LARRY ROBERTS, PETITIONER,
v.
SAN QUENTIN STATE PRISON, RESPONDENT.



DEATH PENALTY CASE WARDEN, ORDER

On November 8, 2012, the court held a hearing on the parties' discovery motions and conducted a status conference. Assistant Federal Defenders Allison Claire and Brian Abbington as well as attorney Robert Bloom appeared for petitioner. Deputy Attorney General Glenn Pruden appeared for respondent. After considering the parties' briefs and hearing the arguments of counsel and for the reasons set forth below, the court will grant respondent's motion for discovery and will grant in part and deny in part petitioner's motion for discovery.

DISCOVERY MOTIONS

The parties in a habeas proceeding are not entitled to discovery as a matter of course. Bracy v. Gramley, 520 U.S. 899, 904 (1997). Rather, "[a] party shall be entitled to invoke the processes of discovery available under the Federal Rules of Civil Procedure if, and to the extent that, the judge in the exercise of his discretion and for good cause shown grants leave to do so, but not otherwise." Rule 6, Rules Governing § 2254 Cases. Good cause is shown "where specific allegations before the court show reason to believe that the petitioner may, if the facts are fully developed, be able to demonstrate that he is . . . entitled to relief." Bracy, 520 U.S. at 908-09 (quoting Harris v. Nelson, 394 U.S. 286, 300 (1969)). The information sought to be discovered must be relevant to the petitioner's claims because it is "reasonably calculated to lead to the discovery of admissible evidence." Fed. Rule Civ. Proc. 26(b)(1).

Petitioner does not oppose respondent's discovery motion and the parties have stipulated to issuance of the protective order attached to petitioner's statement in non-opposition to that motion. (Dkt. No. 451-1.) With respect to petitioner's motion for discovery, respondent does not oppose the issuance of subpoenas to seek the identity of the bailiff who served at petitioner's trial. However, respondent opposes petitioner's three remaining discovery requests. Those discovery requests are therefore addressed below.

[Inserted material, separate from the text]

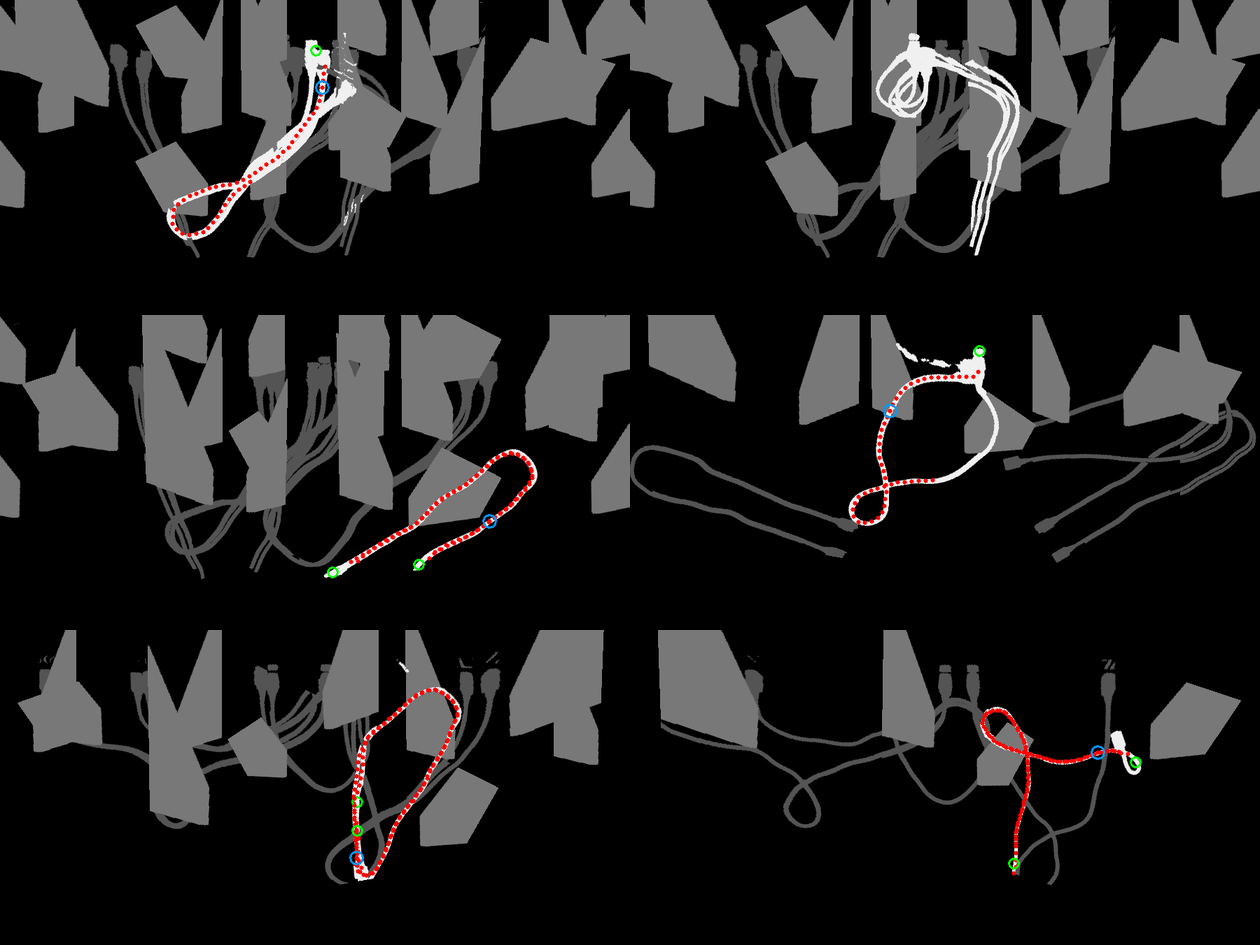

I. Petitioner's Request for Discovery of Acker Materials At the penalty phase, prisoner William Acker testified that petitioner had stabbed him in prison. The undersigned ordered an evidentiary hearing on petitioner's claim that his trial counsel was ineffective in failing to challenge this aggravating evidence at the penalty phase. (Dkt. No. 424 at 125-129.) As petitioner points out, the undersigned also intended to order at that time a hearing on petitioner's claim that the trial prosecutor suppressed evidence regarding witness Acker's mental health, history of lying, and cooperation with authorities in the case of Gonzalez v. Wong, 2:95-CV-02345-JVS (C.D. Cal.).*fn1

The discovery at issue here is petitioner's request for evidence submitted under seal in the Gonzalez case. The Ninth Circuit Court of Appeals remanded that case to the district court for consideration of Brady and Strickland issues. In its opinion (see Dkt. No. 420-1), the Ninth Circuit identified the contents of those records as psychiatric evaluations describing Acker's faked suicide attempts and other manipulative behavior, and a diagnosis of him suffering from schizophrenia.

Respondent's primary opposition to petitioner's request for further discovery in this regard is essentially a request for reconsideration of this court's grant of an evidentiary hearing on the issues involving witness Acker. Respondent points out that penalty phase instructions at petitioner's trial show that the jury was required to find unanimously that the stabbing incident allegedly involving Acker occurred in order to consider it an aggravating factor. Petitioner's jury was given a specific verdict form to indicate which incidents of unadjudicated criminal conduct they found unanimously to be true. However, the jury did not indicate it found the incident involving the stabbing of Acker to be true.*fn2 Given the jury's clear indication that they did not consider the evidence that petitioner had stabbed Acker in making their penalty phase determination, petitioner simply cannot show he was prejudiced by any failure of his trial counsel to impeach Acker nor by any suppression of impeaching evidence with respect to Acker by the trial prosecutor.

Petitioner advances several arguments that evidence relating to witness the Acker may nonetheless properly be considered in support of his claims to federal habeas relief. None of those arguments, however, are convincing. First, the language of the jury instruction given at petitioner's trial made clear that the jury was to consider unadjudicated criminal conduct only if it unanimously found that conduct to be true beyond a reasonable doubt. (See RT 10,208:20 -10,211:4.) The instruction also directed the jury to record its findings regarding each instance of unadjudicated criminal conduct on the verdict form provided. (RT 10,209:3-5.) The jury did not mark the allegations regarding the alleged attack on Acker as having been found to be true. (CT 1794.)*fn3 Of course, a jury is presumed to follow the instructions they are given. Weeks v. Angelone, 528 U.S. 225, 234 (2000). Petitioner has not made any showing to overcome that presumption. (See Dkt. No. 455 at 2-4.) This is not a case, like those cited by petitioner, in which although the jury was instructed to disregard evidence, it is "impossib[le] [to] determin[e] whether in fact the jury did or did not ignore" that evidence. See Bruton v. United States, 391 U.S. 123, 136 (1968). Here, the jury was instructed to disregard evidence that it did not unanimously find to be true and the special verdict form reflects that it did not find the challenged evidence to be true.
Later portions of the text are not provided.